Mary found herself sitting on the grass verge beside the road. She wasn’t sure how she got there but there was a sharp pain in her shoulder.
She shook her head and noticed the Number 184 bus disappearing into the gloom of the day.
It was then she remembered hovering above a man digging a hole when everything went haywire. The bus as it ruined the corner must have clipped her and sent her onto the grass.
Fairies have a natural urge to fly, but the pain in her shoulder told her she had a broken wing.
Thank goodness for health insurance she thought to herself and then wondered of all things why that thought came to mind. Her mother had insisted from the day she started flying that she get health insurance. Flitting here and there can be dangerous as Fairies flit at speeds the human eye cannot detect. Today though it was her hovering that resulted in her present problem.
Unable to fly she had to walk home and as walking wasn’t something she did a lot of it was a slow and arduous trek home.

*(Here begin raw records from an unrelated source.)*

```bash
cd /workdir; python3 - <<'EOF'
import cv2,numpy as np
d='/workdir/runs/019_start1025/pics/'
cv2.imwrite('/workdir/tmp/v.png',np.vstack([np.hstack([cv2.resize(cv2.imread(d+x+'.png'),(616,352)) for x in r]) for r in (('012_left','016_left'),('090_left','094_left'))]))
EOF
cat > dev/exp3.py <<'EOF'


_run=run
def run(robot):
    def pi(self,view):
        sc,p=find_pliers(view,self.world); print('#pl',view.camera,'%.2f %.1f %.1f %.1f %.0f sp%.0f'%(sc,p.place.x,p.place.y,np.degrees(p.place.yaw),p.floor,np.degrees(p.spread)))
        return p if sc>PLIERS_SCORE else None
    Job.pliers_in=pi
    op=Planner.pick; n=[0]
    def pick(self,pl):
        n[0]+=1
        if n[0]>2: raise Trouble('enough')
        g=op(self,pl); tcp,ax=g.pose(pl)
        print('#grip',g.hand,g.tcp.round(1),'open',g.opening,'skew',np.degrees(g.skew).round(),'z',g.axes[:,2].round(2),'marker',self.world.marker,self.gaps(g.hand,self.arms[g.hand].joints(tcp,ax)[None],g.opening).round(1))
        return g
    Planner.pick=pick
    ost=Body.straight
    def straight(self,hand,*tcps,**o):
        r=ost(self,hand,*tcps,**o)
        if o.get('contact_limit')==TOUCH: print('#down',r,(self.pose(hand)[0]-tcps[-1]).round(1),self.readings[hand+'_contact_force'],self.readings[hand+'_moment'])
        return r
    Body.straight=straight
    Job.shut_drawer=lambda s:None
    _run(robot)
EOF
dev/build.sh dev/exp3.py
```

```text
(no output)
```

As she trudged along she knew she was going to have to go and see Mother Drake, the Fairy Wing repairer. Mother Drake was excellent at repairing broken wings, an occupational hazard for every fairy.
As Mary expected Mother Drake was full of value judgements, she was going too fast, not paying attention, too young and too carefree, the list went on and on.
Mary suffered it all as Mother Drake went about applying the necessary ointment and splint to hold the broken wing in place. Mary would be confined to home for the next week or so as the healing took place.
This would be her first stint as a patient and she wasn’t looking forward to it, as she liked to be out and about. But right now the long walk home had worn her out and so with instructions from Mother Drake sounding in her ears she made it home and settled herself into her bed.
She awoke with the most excruciating pain. Her wing joint seemed to be on fire. She looked about for the painkillers Mother Drake had given her and swallowed several.
Whatever was in the tablets worked almost immediately and Mary felt herself floating off into a deep slumber.
Next thing she knew Mother Drake was standing over her going on about the younger generation unable to follow the simplest instructions. Mary had taken a few too many painkillers and a week had passed during which Mary’s housemate, Agnes Thistle, had raised the alarm.
The good side to all that was Mary’s broken wing was repairing well and once Mary had had a strong cup of Fairy Tea she was soon feeling her usual self, her broken wing now capable of the odd flutter or two.
Mary’s well being was a relief to everyone, especially to Mother Drake who on her departure left Mary with a sizeable bill for the week she had put in watching over her.
Thank goodness for health insurance thought Mary as she looked at the bill, twice.
No wonder Mother Drake lived so well.